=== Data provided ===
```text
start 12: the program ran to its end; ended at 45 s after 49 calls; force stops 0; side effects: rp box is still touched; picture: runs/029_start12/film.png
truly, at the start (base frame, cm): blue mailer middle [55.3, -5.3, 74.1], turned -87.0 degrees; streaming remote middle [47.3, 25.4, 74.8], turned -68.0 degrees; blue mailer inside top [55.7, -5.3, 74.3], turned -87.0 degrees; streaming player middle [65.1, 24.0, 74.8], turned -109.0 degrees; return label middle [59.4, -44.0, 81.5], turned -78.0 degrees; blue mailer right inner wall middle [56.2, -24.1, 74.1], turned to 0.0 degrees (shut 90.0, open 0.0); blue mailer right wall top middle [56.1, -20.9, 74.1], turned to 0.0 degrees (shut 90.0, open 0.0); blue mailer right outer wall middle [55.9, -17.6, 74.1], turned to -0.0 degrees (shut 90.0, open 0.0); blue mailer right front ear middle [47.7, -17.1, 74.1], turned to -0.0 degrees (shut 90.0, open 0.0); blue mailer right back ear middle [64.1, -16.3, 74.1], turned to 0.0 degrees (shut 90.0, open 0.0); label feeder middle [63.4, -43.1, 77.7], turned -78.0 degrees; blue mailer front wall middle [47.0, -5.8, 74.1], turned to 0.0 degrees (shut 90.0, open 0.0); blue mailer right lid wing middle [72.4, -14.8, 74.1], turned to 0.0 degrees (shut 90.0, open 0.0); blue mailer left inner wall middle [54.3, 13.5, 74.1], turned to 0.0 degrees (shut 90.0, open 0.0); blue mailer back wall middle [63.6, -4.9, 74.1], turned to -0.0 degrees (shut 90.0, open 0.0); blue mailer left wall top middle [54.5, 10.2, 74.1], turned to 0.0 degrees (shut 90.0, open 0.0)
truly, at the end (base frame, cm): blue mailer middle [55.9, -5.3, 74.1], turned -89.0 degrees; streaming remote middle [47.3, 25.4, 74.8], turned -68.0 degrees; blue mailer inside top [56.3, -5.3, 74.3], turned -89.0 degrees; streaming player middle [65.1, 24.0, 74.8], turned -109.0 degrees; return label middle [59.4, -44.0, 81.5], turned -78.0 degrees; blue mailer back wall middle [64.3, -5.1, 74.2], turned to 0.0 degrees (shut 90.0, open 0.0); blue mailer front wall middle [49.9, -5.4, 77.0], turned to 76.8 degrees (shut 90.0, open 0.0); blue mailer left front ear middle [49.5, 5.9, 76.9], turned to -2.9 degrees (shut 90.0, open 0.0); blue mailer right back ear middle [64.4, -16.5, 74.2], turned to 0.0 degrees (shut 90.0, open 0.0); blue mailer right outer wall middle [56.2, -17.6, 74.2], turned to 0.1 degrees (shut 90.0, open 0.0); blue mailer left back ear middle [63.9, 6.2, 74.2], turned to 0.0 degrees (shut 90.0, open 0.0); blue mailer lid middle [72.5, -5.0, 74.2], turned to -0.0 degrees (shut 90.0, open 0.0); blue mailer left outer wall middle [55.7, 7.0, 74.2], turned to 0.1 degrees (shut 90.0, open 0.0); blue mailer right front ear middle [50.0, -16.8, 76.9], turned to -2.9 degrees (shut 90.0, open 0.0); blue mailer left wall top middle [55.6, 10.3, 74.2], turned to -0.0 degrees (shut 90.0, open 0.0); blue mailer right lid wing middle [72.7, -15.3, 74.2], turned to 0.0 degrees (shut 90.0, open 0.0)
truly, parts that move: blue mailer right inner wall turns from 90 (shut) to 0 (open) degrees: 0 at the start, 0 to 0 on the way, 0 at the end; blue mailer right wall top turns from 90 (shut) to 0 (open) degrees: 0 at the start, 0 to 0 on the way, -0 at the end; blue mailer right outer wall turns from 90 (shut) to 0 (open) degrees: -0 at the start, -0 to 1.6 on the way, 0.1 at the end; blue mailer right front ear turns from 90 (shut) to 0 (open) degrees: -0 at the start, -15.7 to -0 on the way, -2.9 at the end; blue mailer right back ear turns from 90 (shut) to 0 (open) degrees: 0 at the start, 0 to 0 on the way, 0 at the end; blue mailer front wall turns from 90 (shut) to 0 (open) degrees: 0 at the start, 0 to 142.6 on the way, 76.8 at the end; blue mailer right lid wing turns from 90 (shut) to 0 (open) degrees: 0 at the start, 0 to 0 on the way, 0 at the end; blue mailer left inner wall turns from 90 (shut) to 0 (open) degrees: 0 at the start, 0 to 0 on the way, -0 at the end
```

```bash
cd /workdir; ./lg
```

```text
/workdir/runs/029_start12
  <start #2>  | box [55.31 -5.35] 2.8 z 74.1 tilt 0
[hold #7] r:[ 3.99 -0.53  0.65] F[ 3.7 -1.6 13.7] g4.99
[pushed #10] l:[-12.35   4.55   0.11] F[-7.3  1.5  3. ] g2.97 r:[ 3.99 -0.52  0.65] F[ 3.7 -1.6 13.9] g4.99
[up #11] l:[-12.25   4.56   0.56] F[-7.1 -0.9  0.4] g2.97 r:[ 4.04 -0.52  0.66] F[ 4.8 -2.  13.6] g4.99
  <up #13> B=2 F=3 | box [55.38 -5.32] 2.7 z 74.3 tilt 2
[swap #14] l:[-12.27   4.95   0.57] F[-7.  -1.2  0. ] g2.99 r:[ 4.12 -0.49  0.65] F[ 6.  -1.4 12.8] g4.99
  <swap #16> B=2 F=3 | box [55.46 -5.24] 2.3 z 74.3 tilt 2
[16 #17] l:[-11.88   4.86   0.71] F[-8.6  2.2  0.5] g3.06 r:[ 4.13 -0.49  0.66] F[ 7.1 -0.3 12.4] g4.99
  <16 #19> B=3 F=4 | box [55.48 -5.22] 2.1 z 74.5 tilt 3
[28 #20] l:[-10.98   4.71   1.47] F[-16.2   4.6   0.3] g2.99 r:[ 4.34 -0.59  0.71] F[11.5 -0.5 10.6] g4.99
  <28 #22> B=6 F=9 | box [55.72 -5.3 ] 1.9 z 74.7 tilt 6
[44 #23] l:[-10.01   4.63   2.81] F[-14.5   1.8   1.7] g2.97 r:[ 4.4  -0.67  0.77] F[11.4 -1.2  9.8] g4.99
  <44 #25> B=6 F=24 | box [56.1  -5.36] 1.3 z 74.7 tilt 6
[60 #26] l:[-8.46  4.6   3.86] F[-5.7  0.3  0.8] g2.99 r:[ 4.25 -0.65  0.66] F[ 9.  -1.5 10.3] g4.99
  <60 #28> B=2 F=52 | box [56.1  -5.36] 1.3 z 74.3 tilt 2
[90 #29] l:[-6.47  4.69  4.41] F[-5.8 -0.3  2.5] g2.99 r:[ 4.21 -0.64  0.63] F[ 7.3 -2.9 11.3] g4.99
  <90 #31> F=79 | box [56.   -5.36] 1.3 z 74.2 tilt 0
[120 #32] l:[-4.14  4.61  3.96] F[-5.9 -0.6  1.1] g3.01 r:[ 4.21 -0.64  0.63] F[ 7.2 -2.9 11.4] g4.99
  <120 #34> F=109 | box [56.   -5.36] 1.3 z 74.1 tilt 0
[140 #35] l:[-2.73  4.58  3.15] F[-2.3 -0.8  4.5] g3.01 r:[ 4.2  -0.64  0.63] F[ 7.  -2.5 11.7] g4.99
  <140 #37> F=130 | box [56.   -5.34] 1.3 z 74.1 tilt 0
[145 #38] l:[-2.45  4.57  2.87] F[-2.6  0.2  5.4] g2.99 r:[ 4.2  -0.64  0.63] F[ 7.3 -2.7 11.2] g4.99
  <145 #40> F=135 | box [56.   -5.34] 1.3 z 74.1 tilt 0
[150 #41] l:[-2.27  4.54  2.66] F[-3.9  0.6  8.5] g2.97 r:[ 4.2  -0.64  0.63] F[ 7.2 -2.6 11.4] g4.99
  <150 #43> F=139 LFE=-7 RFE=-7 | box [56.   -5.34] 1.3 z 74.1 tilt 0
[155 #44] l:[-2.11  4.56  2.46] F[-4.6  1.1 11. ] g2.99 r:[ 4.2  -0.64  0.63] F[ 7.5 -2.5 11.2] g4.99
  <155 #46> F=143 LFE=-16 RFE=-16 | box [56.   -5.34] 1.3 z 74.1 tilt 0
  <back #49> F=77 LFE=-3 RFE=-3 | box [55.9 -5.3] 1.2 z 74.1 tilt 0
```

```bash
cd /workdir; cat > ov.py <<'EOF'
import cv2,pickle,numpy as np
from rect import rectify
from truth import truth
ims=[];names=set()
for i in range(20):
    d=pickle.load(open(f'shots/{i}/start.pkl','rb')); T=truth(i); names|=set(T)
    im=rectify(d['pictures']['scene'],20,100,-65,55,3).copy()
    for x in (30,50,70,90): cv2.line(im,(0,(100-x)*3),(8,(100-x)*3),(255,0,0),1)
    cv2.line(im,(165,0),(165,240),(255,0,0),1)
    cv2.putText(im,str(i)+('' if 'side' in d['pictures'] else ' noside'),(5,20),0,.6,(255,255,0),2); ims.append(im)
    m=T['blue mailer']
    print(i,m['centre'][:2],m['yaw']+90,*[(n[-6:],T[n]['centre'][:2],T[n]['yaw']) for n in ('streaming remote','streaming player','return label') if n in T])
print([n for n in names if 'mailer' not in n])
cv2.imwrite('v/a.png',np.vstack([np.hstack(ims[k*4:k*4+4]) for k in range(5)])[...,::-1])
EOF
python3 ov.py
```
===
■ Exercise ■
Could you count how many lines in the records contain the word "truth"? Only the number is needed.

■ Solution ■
2